Он откинулся на спину, над его головой свисало ярко красное полотно газахского ковра.
– Что это за ковер за твоей спиной? – спросила она.
– «Шихлы», – устало произнес Рустам.
– Он очень красивый.
– Красивый? – грустно улыбнулся Керими. – Он великолепен. Один из моих любимых ковров с поразительным смысловым рисунком.
– В чем же его смысл?
– Довольно глубокий смысл. Это описание рая, с четырьмя его вратами. Видишь: по одному в каждом углу. Три озера и сад с бассейном, с райскими птицами, животными, деревьями.
– Значит, их четыре? А я думала, что туда всего лишь один вход. Это увеличивает наш шанс попасть туда.
– Там строгий контроль, милая моя Бейран, вне зависимости от количества ворот.
– И через какие же из четырех ворот ты собираешься входить в дженнет*?
– Я пока планирую насладиться земным раем, потому что земного ада я нахлебался вдоволь.
– Дай мне ручку и бумагу, – неожиданно попросила Бейран.
Придерживая в левой руке трубку кальяна, правой она что-то строчила на бумаге, переданной Керими. Закончив писать, она показала написанное ею Рустаму, предупредив:
– Прочитай и запомни. Здесь адрес и время предполагаемой встречи. Если решишь, скажи сейчас. По-любому бумажку я сожгу.
– Без согласия переговорить с Сеидом Зияддином наша сегодняшняя встреча показалась бы бессмысленной, – бросил Рустам, читая текст.
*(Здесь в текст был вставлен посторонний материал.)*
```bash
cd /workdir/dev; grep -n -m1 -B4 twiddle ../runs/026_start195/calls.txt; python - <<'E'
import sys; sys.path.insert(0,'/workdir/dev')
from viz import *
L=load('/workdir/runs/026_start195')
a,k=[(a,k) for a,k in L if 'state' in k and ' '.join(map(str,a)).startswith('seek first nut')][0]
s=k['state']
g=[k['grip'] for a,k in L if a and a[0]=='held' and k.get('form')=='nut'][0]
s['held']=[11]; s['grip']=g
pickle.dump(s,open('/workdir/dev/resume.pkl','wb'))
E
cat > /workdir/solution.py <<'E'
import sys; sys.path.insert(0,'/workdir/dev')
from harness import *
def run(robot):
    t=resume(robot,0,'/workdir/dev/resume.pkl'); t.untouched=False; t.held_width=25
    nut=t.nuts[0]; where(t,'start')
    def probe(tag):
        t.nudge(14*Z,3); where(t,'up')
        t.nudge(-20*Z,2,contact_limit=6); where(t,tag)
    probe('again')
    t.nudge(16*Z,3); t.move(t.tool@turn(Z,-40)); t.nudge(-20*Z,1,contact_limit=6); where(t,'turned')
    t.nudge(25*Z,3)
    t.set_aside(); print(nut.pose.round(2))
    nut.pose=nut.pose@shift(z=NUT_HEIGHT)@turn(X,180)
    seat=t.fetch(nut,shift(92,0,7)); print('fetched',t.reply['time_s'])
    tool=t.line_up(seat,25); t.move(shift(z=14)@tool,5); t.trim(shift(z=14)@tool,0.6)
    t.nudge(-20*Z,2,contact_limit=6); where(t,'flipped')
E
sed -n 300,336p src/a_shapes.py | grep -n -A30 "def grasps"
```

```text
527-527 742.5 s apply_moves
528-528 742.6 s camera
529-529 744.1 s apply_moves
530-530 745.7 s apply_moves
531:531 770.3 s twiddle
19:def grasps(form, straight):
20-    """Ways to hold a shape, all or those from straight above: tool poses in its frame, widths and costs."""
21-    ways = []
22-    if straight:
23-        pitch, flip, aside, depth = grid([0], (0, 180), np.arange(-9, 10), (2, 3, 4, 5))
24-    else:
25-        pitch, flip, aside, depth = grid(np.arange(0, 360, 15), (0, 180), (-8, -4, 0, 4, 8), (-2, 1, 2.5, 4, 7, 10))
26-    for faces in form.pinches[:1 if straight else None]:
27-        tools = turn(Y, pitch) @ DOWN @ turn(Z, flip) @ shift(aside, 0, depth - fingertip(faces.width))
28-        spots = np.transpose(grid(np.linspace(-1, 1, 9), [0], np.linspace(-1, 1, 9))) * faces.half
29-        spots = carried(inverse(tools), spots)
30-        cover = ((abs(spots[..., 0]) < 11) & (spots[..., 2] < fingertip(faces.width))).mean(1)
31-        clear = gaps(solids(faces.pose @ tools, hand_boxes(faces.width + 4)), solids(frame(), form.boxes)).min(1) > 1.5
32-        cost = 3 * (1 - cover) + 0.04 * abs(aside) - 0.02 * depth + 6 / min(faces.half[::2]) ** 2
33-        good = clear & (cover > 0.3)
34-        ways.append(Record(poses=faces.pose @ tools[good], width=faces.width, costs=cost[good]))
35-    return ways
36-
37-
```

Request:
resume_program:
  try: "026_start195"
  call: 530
– В каждой встрече всегда найдется смысл, наверное, как в том ковре, – она ткнула в сторону ширванского нара. – Он мне нравится больше, чем рай с тремя озерами и четырьмя вратами.
– Смысл этого ковра унесет нас в древние времена зороастризма, когда люди загадывали желание и бросали в огонь плод граната. По поверию огнепоклонников, если мечте суждено было сбыться, кожура лопалась, и он разрывался, разбрасывая в стороны зерна граната. Если желание не принималось, гранат оставался целым.
– Я загадала желание, Рустам, – оранжевые, тлеющие угольки отражались в черных глазах Бейран. Она поднесла бумажку к уголькам кальяна, сделав по ходу пару затяжек. Вскоре бумагу постигла участь многих конфиденциальных, неофициальных документов, превратившихся в исторический пепел, не подлежащий реставрации.
– И как же? – прищурился искусствовед. – Гранат разорвался?
– Если ты не слепой, то заметишь вокруг себя тысячи зернышек. – Бейран стала делать движения руками, словно она парила в этой полутемной, восточной комнатке.
– Наверное, мне тоже надо было бы обкуриться, чтобы увидеть такое.
– Возьми, угощаю, – она протянула трубку Рустаму. На ее губах показалась улыбка, которую многие называют совращением дьявола, но он тут был ни при чем. Что может быть естественней отношений между мужчиной и женщиной, в холодный, зимний вечер? Не должен же он был выгонять несчастную в январскую, морозную улицу Тегерана. – Тебе понравится.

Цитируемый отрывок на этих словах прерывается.